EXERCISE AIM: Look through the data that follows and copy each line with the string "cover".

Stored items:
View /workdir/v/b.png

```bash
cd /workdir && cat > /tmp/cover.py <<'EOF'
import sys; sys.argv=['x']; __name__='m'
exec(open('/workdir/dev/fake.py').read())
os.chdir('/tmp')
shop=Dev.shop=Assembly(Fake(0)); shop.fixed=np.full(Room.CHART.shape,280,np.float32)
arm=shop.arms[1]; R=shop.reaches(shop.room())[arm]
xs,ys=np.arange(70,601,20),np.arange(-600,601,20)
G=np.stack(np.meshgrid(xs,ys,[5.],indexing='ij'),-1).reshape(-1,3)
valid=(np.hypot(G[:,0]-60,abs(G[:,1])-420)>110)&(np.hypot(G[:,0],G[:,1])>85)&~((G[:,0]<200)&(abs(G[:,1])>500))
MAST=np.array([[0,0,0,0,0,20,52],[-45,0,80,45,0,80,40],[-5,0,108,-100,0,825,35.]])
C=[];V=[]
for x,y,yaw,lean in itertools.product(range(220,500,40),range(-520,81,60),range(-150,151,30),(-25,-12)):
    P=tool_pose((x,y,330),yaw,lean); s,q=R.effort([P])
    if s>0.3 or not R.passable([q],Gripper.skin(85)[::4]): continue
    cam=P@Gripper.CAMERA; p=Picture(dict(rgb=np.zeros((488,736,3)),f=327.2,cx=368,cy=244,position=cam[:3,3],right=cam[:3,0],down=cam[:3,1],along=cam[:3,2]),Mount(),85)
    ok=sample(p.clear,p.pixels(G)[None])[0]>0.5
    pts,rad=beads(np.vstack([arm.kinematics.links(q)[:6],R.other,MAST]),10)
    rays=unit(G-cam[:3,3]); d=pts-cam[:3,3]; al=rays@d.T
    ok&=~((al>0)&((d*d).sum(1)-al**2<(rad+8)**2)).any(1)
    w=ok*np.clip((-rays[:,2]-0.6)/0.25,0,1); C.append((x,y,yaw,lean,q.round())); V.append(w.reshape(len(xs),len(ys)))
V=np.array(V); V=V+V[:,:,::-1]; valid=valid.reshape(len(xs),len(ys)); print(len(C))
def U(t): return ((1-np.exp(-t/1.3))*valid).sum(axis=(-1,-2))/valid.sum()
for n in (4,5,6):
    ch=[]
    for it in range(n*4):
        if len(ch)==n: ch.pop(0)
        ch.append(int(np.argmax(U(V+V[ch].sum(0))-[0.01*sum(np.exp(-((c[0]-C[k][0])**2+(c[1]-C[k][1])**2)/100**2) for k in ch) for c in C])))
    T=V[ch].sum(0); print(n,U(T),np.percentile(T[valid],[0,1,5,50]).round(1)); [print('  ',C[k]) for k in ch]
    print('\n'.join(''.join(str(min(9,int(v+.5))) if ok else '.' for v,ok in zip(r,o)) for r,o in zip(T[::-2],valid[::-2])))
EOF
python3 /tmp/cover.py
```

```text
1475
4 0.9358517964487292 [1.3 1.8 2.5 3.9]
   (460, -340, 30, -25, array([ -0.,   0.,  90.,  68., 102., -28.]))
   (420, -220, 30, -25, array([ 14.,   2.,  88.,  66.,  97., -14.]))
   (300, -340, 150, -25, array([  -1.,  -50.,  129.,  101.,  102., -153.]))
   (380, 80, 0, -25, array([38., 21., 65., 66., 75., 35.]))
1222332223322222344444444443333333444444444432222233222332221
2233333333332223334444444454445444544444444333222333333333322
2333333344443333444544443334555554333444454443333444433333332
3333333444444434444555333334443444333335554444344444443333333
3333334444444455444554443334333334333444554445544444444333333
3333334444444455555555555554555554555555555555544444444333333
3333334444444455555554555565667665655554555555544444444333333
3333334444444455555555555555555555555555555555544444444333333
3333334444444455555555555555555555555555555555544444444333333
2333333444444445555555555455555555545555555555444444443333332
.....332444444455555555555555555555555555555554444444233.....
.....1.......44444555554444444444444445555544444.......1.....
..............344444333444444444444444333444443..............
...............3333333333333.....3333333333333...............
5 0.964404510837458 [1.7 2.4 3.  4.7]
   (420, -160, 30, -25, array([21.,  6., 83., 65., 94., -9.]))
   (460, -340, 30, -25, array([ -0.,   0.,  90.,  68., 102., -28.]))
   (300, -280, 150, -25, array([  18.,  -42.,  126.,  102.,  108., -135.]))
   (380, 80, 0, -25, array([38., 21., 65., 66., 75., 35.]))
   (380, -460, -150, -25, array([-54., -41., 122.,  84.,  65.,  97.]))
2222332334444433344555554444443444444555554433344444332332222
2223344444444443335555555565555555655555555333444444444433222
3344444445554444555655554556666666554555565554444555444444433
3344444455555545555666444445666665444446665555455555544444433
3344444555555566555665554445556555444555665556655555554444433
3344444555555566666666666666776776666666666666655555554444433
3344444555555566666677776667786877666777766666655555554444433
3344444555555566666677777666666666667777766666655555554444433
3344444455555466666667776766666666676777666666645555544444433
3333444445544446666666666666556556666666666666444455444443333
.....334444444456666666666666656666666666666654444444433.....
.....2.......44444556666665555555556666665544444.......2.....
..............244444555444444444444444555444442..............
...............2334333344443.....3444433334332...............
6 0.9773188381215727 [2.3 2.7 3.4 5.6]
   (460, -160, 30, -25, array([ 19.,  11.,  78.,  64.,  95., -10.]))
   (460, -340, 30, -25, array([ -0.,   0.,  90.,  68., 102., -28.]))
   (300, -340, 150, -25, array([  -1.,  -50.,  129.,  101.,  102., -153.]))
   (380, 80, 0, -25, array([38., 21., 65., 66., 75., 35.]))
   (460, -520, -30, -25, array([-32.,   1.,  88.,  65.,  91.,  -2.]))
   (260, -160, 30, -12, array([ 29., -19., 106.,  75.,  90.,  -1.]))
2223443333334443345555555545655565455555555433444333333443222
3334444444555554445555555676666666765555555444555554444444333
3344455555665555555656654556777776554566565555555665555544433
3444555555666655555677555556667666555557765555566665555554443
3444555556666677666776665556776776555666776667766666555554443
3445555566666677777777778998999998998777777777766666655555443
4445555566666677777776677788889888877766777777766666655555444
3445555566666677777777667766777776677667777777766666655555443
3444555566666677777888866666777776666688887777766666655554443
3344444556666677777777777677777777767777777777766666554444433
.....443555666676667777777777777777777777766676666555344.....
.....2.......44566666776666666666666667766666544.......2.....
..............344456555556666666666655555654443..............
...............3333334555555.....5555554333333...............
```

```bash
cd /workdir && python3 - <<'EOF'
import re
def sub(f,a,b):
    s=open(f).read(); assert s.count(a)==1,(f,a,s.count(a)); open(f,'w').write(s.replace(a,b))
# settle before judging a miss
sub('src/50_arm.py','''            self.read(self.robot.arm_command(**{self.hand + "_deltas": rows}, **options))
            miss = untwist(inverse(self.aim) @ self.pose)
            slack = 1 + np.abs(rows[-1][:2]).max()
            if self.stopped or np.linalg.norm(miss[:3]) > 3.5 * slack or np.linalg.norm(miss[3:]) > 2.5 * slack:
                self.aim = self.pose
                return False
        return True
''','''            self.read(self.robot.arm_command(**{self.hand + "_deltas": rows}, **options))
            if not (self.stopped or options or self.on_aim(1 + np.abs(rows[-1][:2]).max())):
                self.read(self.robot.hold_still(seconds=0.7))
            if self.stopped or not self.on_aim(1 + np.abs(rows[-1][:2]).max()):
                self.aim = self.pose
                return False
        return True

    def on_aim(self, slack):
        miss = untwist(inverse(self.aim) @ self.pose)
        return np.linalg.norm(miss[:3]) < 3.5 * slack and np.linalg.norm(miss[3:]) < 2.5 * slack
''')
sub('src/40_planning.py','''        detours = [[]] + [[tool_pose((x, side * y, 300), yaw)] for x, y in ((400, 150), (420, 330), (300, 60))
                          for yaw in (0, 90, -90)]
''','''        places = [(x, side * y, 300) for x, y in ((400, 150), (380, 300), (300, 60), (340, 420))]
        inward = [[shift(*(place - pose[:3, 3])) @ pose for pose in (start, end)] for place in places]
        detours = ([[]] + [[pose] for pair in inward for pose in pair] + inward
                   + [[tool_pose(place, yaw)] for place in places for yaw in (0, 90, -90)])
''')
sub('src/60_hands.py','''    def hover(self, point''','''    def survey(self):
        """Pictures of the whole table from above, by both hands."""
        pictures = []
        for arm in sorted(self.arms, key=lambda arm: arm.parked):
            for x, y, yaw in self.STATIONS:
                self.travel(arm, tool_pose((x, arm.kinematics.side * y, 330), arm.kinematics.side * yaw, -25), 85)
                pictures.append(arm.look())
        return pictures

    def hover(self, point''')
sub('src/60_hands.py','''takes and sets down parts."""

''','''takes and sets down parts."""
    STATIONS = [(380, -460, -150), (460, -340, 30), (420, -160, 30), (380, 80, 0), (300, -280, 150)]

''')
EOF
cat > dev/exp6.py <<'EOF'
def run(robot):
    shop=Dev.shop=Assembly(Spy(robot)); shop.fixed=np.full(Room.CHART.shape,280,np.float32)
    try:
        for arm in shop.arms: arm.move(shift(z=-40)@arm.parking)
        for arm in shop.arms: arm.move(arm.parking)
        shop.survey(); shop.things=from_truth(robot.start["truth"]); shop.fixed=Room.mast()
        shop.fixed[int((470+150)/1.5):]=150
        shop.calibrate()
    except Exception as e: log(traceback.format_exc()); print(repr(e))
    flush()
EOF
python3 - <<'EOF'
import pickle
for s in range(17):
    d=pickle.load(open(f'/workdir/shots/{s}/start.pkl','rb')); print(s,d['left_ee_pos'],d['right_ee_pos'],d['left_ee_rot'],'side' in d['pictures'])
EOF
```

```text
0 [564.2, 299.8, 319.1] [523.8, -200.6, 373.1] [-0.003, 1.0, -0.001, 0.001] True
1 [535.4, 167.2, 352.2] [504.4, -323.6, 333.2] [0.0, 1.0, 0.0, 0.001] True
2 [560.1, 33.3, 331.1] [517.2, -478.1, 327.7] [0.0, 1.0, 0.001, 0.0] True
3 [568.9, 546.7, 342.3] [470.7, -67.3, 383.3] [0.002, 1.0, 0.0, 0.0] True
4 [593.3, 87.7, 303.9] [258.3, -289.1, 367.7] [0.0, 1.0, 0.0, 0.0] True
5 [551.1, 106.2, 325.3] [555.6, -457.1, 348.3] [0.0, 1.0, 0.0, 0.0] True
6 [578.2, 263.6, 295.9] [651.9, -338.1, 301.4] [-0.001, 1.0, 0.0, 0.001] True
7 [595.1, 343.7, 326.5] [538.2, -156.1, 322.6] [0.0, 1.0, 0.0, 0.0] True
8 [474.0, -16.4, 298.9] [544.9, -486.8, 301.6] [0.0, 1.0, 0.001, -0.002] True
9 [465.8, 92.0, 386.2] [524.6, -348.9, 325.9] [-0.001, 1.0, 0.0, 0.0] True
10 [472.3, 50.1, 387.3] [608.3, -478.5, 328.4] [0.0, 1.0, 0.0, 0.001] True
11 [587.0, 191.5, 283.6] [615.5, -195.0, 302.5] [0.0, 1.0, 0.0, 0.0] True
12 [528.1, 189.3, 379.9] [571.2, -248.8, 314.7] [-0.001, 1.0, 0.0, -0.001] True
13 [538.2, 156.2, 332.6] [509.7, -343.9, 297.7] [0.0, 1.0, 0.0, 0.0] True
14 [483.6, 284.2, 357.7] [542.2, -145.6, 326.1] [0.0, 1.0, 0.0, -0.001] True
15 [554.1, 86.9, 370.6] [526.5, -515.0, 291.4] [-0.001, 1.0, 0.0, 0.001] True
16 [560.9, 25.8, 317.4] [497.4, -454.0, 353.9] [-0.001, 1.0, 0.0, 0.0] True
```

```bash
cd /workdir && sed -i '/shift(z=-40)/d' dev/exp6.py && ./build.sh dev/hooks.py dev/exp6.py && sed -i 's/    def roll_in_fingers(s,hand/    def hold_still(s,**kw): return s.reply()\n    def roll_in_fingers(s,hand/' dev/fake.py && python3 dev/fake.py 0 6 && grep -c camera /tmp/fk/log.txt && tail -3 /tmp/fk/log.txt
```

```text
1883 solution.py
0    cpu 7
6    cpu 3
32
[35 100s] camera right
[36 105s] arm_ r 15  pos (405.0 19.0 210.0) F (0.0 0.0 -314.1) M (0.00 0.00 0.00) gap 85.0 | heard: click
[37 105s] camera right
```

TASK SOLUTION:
cd /workdir && cat > /tmp/cover.py <<'EOF'
python3 /tmp/cover.py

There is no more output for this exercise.